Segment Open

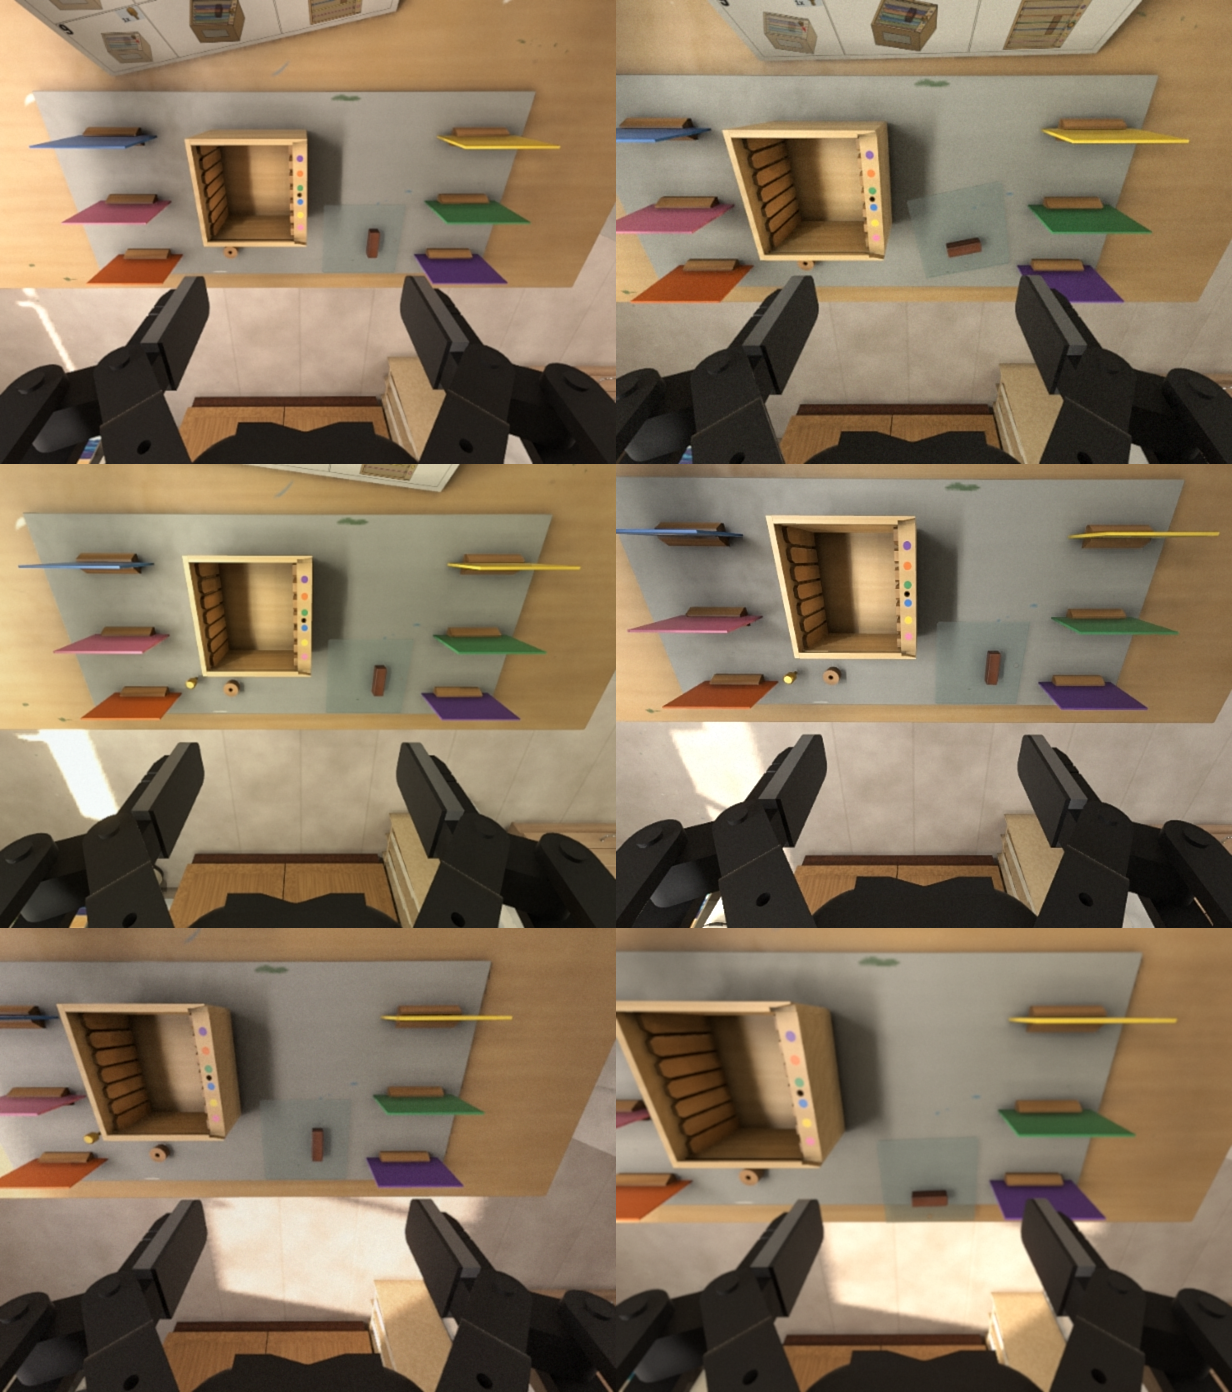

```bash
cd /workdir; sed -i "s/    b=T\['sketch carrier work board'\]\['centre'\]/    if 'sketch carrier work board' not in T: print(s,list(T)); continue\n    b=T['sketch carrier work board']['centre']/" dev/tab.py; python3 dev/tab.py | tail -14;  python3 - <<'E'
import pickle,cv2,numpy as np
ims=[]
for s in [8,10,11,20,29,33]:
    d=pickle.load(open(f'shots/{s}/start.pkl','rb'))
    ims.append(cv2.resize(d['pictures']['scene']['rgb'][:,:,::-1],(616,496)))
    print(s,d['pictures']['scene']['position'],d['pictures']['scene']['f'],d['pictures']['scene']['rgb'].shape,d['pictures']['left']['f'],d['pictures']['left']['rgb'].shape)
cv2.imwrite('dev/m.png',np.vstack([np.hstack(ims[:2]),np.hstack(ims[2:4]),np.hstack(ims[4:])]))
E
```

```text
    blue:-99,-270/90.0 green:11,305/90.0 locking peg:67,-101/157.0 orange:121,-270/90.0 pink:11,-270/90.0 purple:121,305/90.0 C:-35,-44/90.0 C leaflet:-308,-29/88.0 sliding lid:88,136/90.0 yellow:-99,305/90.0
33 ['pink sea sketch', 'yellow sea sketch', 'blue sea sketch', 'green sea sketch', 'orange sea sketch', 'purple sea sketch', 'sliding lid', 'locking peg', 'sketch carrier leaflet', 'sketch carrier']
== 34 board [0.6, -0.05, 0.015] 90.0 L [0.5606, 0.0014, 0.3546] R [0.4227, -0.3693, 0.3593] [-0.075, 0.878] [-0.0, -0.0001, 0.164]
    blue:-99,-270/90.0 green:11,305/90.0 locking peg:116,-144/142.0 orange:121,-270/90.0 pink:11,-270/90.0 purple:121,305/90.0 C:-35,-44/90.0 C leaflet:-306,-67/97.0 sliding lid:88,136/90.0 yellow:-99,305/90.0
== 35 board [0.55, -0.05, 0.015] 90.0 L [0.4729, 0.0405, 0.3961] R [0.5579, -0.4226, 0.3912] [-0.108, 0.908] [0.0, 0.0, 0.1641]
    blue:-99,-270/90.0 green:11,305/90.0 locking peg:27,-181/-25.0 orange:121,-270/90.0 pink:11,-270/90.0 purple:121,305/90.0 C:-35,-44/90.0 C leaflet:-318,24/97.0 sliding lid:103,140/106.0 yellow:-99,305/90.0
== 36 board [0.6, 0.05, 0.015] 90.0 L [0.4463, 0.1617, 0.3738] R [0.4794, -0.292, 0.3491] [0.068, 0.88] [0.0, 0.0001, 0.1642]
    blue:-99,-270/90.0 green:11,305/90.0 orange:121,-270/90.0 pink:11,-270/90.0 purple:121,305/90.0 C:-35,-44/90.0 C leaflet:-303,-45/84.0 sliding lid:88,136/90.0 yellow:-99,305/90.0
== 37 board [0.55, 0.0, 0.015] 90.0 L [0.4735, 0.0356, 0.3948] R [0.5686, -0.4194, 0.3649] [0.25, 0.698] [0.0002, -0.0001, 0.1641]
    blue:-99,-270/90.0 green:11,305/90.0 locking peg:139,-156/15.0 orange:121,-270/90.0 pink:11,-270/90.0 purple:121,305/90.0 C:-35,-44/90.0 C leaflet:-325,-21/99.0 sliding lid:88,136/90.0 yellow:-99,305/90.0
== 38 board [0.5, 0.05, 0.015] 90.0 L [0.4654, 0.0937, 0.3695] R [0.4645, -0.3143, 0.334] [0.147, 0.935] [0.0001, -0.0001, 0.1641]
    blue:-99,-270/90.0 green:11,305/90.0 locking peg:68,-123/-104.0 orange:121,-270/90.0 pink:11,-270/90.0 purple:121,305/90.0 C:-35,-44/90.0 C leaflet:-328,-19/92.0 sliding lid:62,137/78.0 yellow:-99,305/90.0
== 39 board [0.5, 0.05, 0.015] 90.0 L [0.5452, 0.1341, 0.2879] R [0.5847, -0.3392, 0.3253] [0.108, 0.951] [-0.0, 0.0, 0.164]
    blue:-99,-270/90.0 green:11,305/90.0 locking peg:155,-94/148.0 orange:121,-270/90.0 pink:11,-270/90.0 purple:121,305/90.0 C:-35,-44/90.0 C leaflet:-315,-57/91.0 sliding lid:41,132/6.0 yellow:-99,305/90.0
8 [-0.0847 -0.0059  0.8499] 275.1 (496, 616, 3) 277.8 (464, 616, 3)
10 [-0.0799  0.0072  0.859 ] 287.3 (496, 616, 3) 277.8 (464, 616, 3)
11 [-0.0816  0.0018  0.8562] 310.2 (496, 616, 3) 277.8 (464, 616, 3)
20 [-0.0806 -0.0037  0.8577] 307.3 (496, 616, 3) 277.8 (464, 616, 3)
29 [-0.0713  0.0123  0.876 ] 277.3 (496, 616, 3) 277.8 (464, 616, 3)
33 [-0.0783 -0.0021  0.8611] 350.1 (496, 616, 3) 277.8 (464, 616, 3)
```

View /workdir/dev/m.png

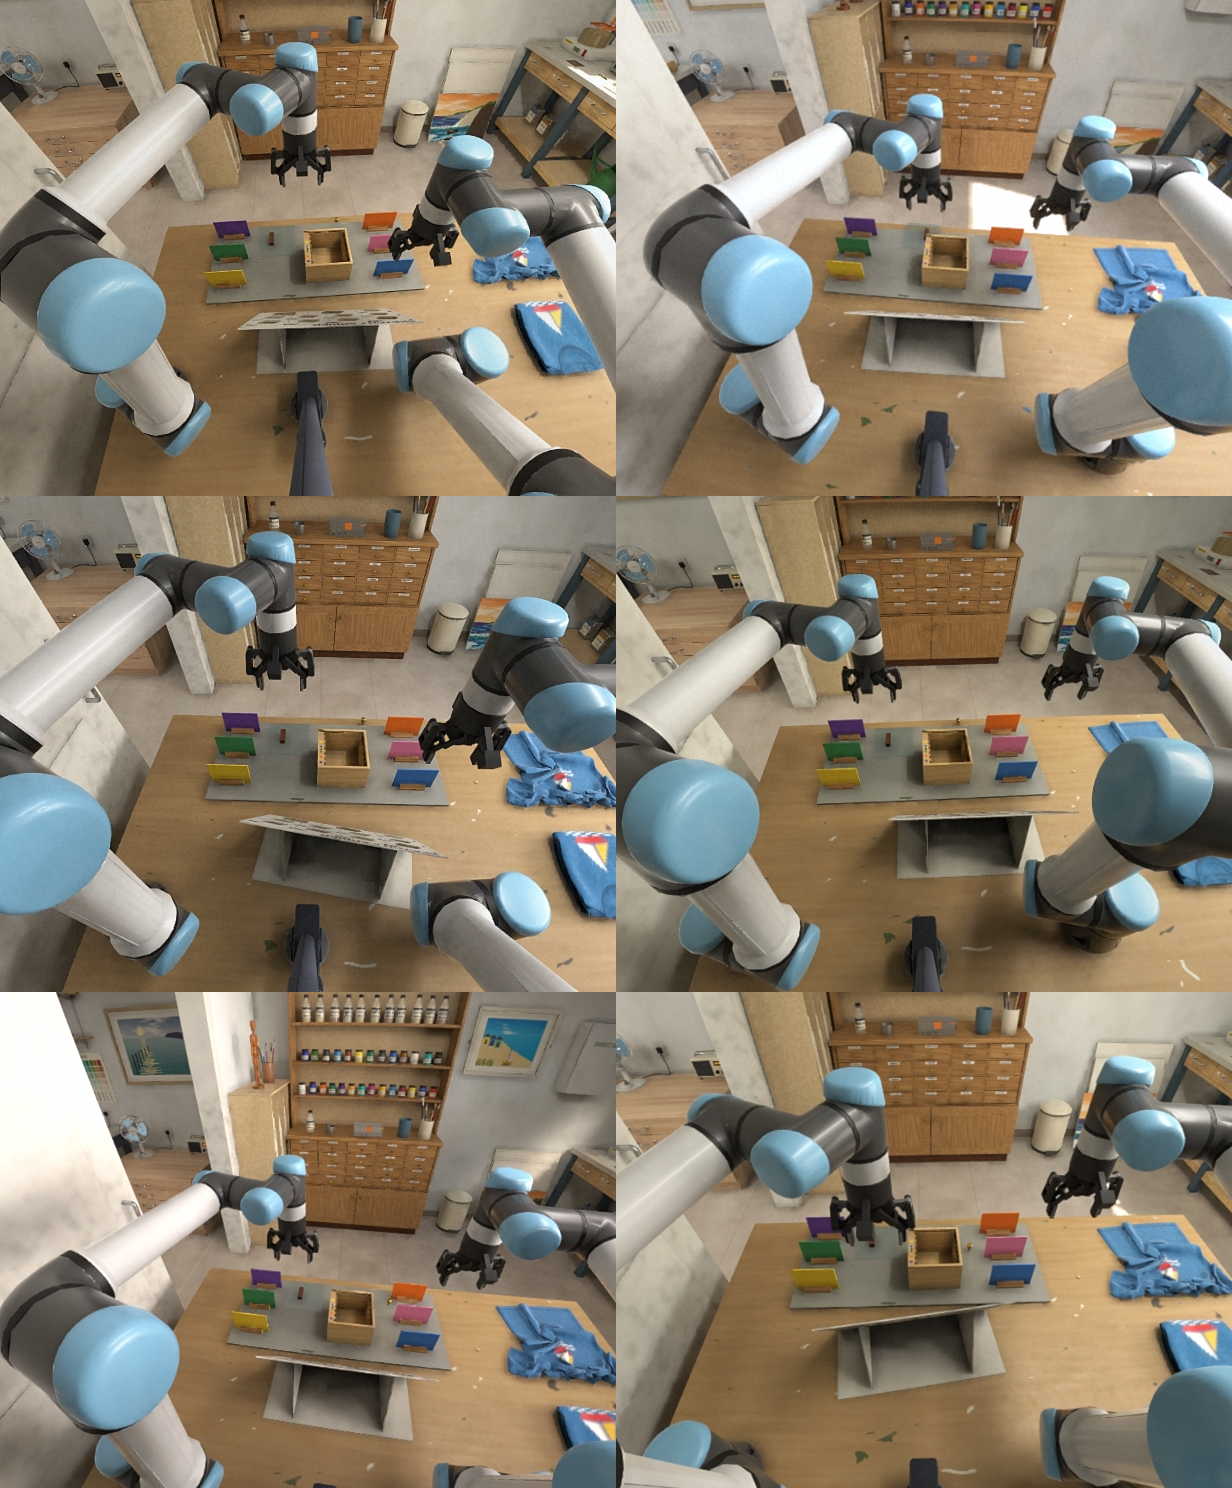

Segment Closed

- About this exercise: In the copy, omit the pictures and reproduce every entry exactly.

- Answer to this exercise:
```bash
cd /workdir; sed -i "s/    b=T\['sketch carrier work board'\]\['centre'\]/    if 'sketch carrier work board' not in T: print(s,list(T)); continue\n    b=T['sketch carrier work board']['centre']/" dev/tab.py; python3 dev/tab.py | tail -14;  python3 - <<'E'
import pickle,cv2,numpy as np
ims=[]
for s in [8,10,11,20,29,33]:
    d=pickle.load(open(f'shots/{s}/start.pkl','rb'))
    ims.append(cv2.resize(d['pictures']['scene']['rgb'][:,:,::-1],(616,496)))
    print(s,d['pictures']['scene']['position'],d['pictures']['scene']['f'],d['pictures']['scene']['rgb'].shape,d['pictures']['left']['f'],d['pictures']['left']['rgb'].shape)
cv2.imwrite('dev/m.png',np.vstack([np.hstack(ims[:2]),np.hstack(ims[2:4]),np.hstack(ims[4:])]))
E
```

```text
    blue:-99,-270/90.0 green:11,305/90.0 locking peg:67,-101/157.0 orange:121,-270/90.0 pink:11,-270/90.0 purple:121,305/90.0 C:-35,-44/90.0 C leaflet:-308,-29/88.0 sliding lid:88,136/90.0 yellow:-99,305/90.0
33 ['pink sea sketch', 'yellow sea sketch', 'blue sea sketch', 'green sea sketch', 'orange sea sketch', 'purple sea sketch', 'sliding lid', 'locking peg', 'sketch carrier leaflet', 'sketch carrier']
== 34 board [0.6, -0.05, 0.015] 90.0 L [0.5606, 0.0014, 0.3546] R [0.4227, -0.3693, 0.3593] [-0.075, 0.878] [-0.0, -0.0001, 0.164]
    blue:-99,-270/90.0 green:11,305/90.0 locking peg:116,-144/142.0 orange:121,-270/90.0 pink:11,-270/90.0 purple:121,305/90.0 C:-35,-44/90.0 C leaflet:-306,-67/97.0 sliding lid:88,136/90.0 yellow:-99,305/90.0
== 35 board [0.55, -0.05, 0.015] 90.0 L [0.4729, 0.0405, 0.3961] R [0.5579, -0.4226, 0.3912] [-0.108, 0.908] [0.0, 0.0, 0.1641]
    blue:-99,-270/90.0 green:11,305/90.0 locking peg:27,-181/-25.0 orange:121,-270/90.0 pink:11,-270/90.0 purple:121,305/90.0 C:-35,-44/90.0 C leaflet:-318,24/97.0 sliding lid:103,140/106.0 yellow:-99,305/90.0
== 36 board [0.6, 0.05, 0.015] 90.0 L [0.4463, 0.1617, 0.3738] R [0.4794, -0.292, 0.3491] [0.068, 0.88] [0.0, 0.0001, 0.1642]
    blue:-99,-270/90.0 green:11,305/90.0 orange:121,-270/90.0 pink:11,-270/90.0 purple:121,305/90.0 C:-35,-44/90.0 C leaflet:-303,-45/84.0 sliding lid:88,136/90.0 yellow:-99,305/90.0
== 37 board [0.55, 0.0, 0.015] 90.0 L [0.4735, 0.0356, 0.3948] R [0.5686, -0.4194, 0.3649] [0.25, 0.698] [0.0002, -0.0001, 0.1641]
    blue:-99,-270/90.0 green:11,305/90.0 locking peg:139,-156/15.0 orange:121,-270/90.0 pink:11,-270/90.0 purple:121,305/90.0 C:-35,-44/90.0 C leaflet:-325,-21/99.0 sliding lid:88,136/90.0 yellow:-99,305/90.0
== 38 board [0.5, 0.05, 0.015] 90.0 L [0.4654, 0.0937, 0.3695] R [0.4645, -0.3143, 0.334] [0.147, 0.935] [0.0001, -0.0001, 0.1641]
    blue:-99,-270/90.0 green:11,305/90.0 locking peg:68,-123/-104.0 orange:121,-270/90.0 pink:11,-270/90.0 purple:121,305/90.0 C:-35,-44/90.0 C leaflet:-328,-19/92.0 sliding lid:62,137/78.0 yellow:-99,305/90.0
== 39 board [0.5, 0.05, 0.015] 90.0 L [0.5452, 0.1341, 0.2879] R [0.5847, -0.3392, 0.3253] [0.108, 0.951] [-0.0, 0.0, 0.164]
    blue:-99,-270/90.0 green:11,305/90.0 locking peg:155,-94/148.0 orange:121,-270/90.0 pink:11,-270/90.0 purple:121,305/90.0 C:-35,-44/90.0 C leaflet:-315,-57/91.0 sliding lid:41,132/6.0 yellow:-99,305/90.0
8 [-0.0847 -0.0059  0.8499] 275.1 (496, 616, 3) 277.8 (464, 616, 3)
10 [-0.0799  0.0072  0.859 ] 287.3 (496, 616, 3) 277.8 (464, 616, 3)
11 [-0.0816  0.0018  0.8562] 310.2 (496, 616, 3) 277.8 (464, 616, 3)
20 [-0.0806 -0.0037  0.8577] 307.3 (496, 616, 3) 277.8 (464, 616, 3)
29 [-0.0713  0.0123  0.876 ] 277.3 (496, 616, 3) 277.8 (464, 616, 3)
33 [-0.0783 -0.0021  0.8611] 350.1 (496, 616, 3) 277.8 (464, 616, 3)
```

View /workdir/dev/m.png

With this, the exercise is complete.